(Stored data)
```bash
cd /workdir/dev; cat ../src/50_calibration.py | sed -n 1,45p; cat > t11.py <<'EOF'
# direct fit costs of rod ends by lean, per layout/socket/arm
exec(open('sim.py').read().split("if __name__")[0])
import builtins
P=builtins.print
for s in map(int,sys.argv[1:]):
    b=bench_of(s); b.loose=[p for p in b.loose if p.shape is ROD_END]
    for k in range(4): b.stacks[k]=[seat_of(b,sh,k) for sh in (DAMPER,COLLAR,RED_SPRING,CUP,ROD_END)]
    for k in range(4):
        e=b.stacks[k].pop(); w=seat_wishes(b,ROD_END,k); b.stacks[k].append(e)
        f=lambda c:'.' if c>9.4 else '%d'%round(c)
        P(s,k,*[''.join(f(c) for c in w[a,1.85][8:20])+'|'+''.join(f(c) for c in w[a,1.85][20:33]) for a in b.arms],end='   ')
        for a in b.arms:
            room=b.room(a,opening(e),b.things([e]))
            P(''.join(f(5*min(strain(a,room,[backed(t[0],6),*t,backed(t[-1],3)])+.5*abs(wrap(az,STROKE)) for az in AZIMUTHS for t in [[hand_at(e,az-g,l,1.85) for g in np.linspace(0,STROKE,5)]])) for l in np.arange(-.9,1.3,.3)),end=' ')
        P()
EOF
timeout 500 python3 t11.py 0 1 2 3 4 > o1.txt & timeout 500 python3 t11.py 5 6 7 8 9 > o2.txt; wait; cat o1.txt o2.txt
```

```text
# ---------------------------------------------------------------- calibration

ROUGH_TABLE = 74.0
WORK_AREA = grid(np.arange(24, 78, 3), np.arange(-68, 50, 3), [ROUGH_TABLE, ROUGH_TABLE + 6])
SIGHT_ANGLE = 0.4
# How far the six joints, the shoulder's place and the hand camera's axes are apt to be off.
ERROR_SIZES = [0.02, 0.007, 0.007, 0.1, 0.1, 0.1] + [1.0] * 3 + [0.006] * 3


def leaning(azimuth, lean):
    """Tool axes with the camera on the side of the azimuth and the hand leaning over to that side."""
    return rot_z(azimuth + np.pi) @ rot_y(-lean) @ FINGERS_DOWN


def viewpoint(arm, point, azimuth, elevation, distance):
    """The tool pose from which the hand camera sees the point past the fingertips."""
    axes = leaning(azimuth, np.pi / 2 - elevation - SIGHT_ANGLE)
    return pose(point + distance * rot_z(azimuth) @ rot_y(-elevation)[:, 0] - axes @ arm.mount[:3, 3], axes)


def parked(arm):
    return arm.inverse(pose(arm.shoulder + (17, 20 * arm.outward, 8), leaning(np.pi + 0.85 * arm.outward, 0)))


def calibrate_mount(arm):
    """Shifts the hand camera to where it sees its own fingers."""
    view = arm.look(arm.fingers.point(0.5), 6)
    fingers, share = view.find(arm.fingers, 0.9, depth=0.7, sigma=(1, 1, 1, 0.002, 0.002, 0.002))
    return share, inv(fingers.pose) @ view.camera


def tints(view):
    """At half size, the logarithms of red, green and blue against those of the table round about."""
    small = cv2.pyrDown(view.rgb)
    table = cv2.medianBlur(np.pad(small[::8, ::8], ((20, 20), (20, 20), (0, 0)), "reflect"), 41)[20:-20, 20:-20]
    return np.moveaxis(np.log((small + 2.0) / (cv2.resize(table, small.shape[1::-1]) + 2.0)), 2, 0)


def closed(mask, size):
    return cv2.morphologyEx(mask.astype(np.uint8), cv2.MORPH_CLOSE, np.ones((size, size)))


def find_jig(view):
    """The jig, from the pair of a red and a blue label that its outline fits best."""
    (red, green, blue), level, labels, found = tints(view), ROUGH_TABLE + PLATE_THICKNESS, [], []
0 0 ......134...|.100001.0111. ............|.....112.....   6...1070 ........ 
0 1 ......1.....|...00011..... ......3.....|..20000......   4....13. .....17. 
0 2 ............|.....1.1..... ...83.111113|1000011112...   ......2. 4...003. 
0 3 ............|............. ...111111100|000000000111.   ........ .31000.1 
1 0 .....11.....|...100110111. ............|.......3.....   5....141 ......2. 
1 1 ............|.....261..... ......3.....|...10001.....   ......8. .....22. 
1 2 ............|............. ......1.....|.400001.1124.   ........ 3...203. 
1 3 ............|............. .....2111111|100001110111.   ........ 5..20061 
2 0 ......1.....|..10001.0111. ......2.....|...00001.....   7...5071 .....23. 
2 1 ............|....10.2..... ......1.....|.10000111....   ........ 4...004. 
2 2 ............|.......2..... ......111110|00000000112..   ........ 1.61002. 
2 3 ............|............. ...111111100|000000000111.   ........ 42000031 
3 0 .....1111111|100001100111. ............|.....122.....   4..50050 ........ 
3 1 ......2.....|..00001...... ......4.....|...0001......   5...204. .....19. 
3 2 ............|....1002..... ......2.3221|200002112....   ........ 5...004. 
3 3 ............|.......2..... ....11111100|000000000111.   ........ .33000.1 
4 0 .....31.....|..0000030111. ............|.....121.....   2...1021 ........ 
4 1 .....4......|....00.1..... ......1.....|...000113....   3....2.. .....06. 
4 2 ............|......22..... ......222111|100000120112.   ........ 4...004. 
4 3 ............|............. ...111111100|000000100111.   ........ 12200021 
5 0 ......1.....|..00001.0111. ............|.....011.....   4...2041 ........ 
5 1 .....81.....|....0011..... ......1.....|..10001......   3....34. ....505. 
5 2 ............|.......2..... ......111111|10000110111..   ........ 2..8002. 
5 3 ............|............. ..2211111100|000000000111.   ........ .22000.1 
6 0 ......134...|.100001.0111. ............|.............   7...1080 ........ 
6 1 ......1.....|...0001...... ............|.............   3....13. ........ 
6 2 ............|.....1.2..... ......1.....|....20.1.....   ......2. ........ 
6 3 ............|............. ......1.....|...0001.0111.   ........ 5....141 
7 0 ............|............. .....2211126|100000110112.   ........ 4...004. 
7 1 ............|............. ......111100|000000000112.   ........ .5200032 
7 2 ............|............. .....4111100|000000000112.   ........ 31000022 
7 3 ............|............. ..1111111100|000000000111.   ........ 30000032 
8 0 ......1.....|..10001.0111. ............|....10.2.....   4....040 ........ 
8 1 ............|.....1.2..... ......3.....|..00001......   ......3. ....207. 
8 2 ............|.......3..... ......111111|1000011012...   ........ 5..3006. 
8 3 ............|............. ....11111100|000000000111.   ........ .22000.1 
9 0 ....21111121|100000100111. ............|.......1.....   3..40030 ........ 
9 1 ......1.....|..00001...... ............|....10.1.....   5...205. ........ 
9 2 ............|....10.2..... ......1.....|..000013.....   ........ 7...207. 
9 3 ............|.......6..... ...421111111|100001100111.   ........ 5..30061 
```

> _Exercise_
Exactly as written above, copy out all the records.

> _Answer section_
```bash
cd /workdir/dev; cat ../src/50_calibration.py | sed -n 1,45p; cat > t11.py <<'EOF'
# direct fit costs of rod ends by lean, per layout/socket/arm
exec(open('sim.py').read().split("if __name__")[0])
import builtins
P=builtins.print
for s in map(int,sys.argv[1:]):
    b=bench_of(s); b.loose=[p for p in b.loose if p.shape is ROD_END]
    for k in range(4): b.stacks[k]=[seat_of(b,sh,k) for sh in (DAMPER,COLLAR,RED_SPRING,CUP,ROD_END)]
    for k in range(4):
        e=b.stacks[k].pop(); w=seat_wishes(b,ROD_END,k); b.stacks[k].append(e)
        f=lambda c:'.' if c>9.4 else '%d'%round(c)
        P(s,k,*[''.join(f(c) for c in w[a,1.85][8:20])+'|'+''.join(f(c) for c in w[a,1.85][20:33]) for a in b.arms],end='   ')
        for a in b.arms:
            room=b.room(a,opening(e),b.things([e]))
            P(''.join(f(5*min(strain(a,room,[backed(t[0],6),*t,backed(t[-1],3)])+.5*abs(wrap(az,STROKE)) for az in AZIMUTHS for t in [[hand_at(e,az-g,l,1.85) for g in np.linspace(0,STROKE,5)]])) for l in np.arange(-.9,1.3,.3)),end=' ')
        P()
EOF
timeout 500 python3 t11.py 0 1 2 3 4 > o1.txt & timeout 500 python3 t11.py 5 6 7 8 9 > o2.txt; wait; cat o1.txt o2.txt
```

```text
# ---------------------------------------------------------------- calibration

ROUGH_TABLE = 74.0
WORK_AREA = grid(np.arange(24, 78, 3), np.arange(-68, 50, 3), [ROUGH_TABLE, ROUGH_TABLE + 6])
SIGHT_ANGLE = 0.4
# How far the six joints, the shoulder's place and the hand camera's axes are apt to be off.
ERROR_SIZES = [0.02, 0.007, 0.007, 0.1, 0.1, 0.1] + [1.0] * 3 + [0.006] * 3


def leaning(azimuth, lean):
    """Tool axes with the camera on the side of the azimuth and the hand leaning over to that side."""
    return rot_z(azimuth + np.pi) @ rot_y(-lean) @ FINGERS_DOWN


def viewpoint(arm, point, azimuth, elevation, distance):
    """The tool pose from which the hand camera sees the point past the fingertips."""
    axes = leaning(azimuth, np.pi / 2 - elevation - SIGHT_ANGLE)
    return pose(point + distance * rot_z(azimuth) @ rot_y(-elevation)[:, 0] - axes @ arm.mount[:3, 3], axes)


def parked(arm):
    return arm.inverse(pose(arm.shoulder + (17, 20 * arm.outward, 8), leaning(np.pi + 0.85 * arm.outward, 0)))


def calibrate_mount(arm):
    """Shifts the hand camera to where it sees its own fingers."""
    view = arm.look(arm.fingers.point(0.5), 6)
    fingers, share = view.find(arm.fingers, 0.9, depth=0.7, sigma=(1, 1, 1, 0.002, 0.002, 0.002))
    return share, inv(fingers.pose) @ view.camera


def tints(view):
    """At half size, the logarithms of red, green and blue against those of the table round about."""
    small = cv2.pyrDown(view.rgb)
    table = cv2.medianBlur(np.pad(small[::8, ::8], ((20, 20), (20, 20), (0, 0)), "reflect"), 41)[20:-20, 20:-20]
    return np.moveaxis(np.log((small + 2.0) / (cv2.resize(table, small.shape[1::-1]) + 2.0)), 2, 0)


def closed(mask, size):
    return cv2.morphologyEx(mask.astype(np.uint8), cv2.MORPH_CLOSE, np.ones((size, size)))


def find_jig(view):
    """The jig, from the pair of a red and a blue label that its outline fits best."""
    (red, green, blue), level, labels, found = tints(view), ROUGH_TABLE + PLATE_THICKNESS, [], []
0 0 ......134...|.100001.0111. ............|.....112.....   6...1070 ........ 
0 1 ......1.....|...00011..... ......3.....|..20000......   4....13. .....17. 
0 2 ............|.....1.1..... ...83.111113|1000011112...   ......2. 4...003. 
0 3 ............|............. ...111111100|000000000111.   ........ .31000.1 
1 0 .....11.....|...100110111. ............|.......3.....   5....141 ......2. 
1 1 ............|.....261..... ......3.....|...10001.....   ......8. .....22. 
1 2 ............|............. ......1.....|.400001.1124.   ........ 3...203. 
1 3 ............|............. .....2111111|100001110111.   ........ 5..20061 
2 0 ......1.....|..10001.0111. ......2.....|...00001.....   7...5071 .....23. 
2 1 ............|....10.2..... ......1.....|.10000111....   ........ 4...004. 
2 2 ............|.......2..... ......111110|00000000112..   ........ 1.61002. 
2 3 ............|............. ...111111100|000000000111.   ........ 42000031 
3 0 .....1111111|100001100111. ............|.....122.....   4..50050 ........ 
3 1 ......2.....|..00001...... ......4.....|...0001......   5...204. .....19. 
3 2 ............|....1002..... ......2.3221|200002112....   ........ 5...004. 
3 3 ............|.......2..... ....11111100|000000000111.   ........ .33000.1 
4 0 .....31.....|..0000030111. ............|.....121.....   2...1021 ........ 
4 1 .....4......|....00.1..... ......1.....|...000113....   3....2.. .....06. 
4 2 ............|......22..... ......222111|100000120112.   ........ 4...004. 
4 3 ............|............. ...111111100|000000100111.   ........ 12200021 
5 0 ......1.....|..00001.0111. ............|.....011.....   4...2041 ........ 
5 1 .....81.....|....0011..... ......1.....|..10001......   3....34. ....505. 
5 2 ............|.......2..... ......111111|10000110111..   ........ 2..8002. 
5 3 ............|............. ..2211111100|000000000111.   ........ .22000.1 
6 0 ......134...|.100001.0111. ............|.............   7...1080 ........ 
6 1 ......1.....|...0001...... ............|.............   3....13. ........ 
6 2 ............|.....1.2..... ......1.....|....20.1.....   ......2. ........ 
6 3 ............|............. ......1.....|...0001.0111.   ........ 5....141 
7 0 ............|............. .....2211126|100000110112.   ........ 4...004. 
7 1 ............|............. ......111100|000000000112.   ........ .5200032 
7 2 ............|............. .....4111100|000000000112.   ........ 31000022 
7 3 ............|............. ..1111111100|000000000111.   ........ 30000032 
8 0 ......1.....|..10001.0111. ............|....10.2.....   4....040 ........ 
8 1 ............|.....1.2..... ......3.....|..00001......   ......3. ....207. 
8 2 ............|.......3..... ......111111|1000011012...   ........ 5..3006. 
8 3 ............|............. ....11111100|000000000111.   ........ .22000.1 
9 0 ....21111121|100000100111. ............|.......1.....   3..40030 ........ 
9 1 ......1.....|..00001...... ............|....10.1.....   5...205. ........ 
9 2 ............|....10.2..... ......1.....|..000013.....   ........ 7...207. 
9 3 ............|.......6..... ...421111111|100001100111.   ........ 5..30061 
```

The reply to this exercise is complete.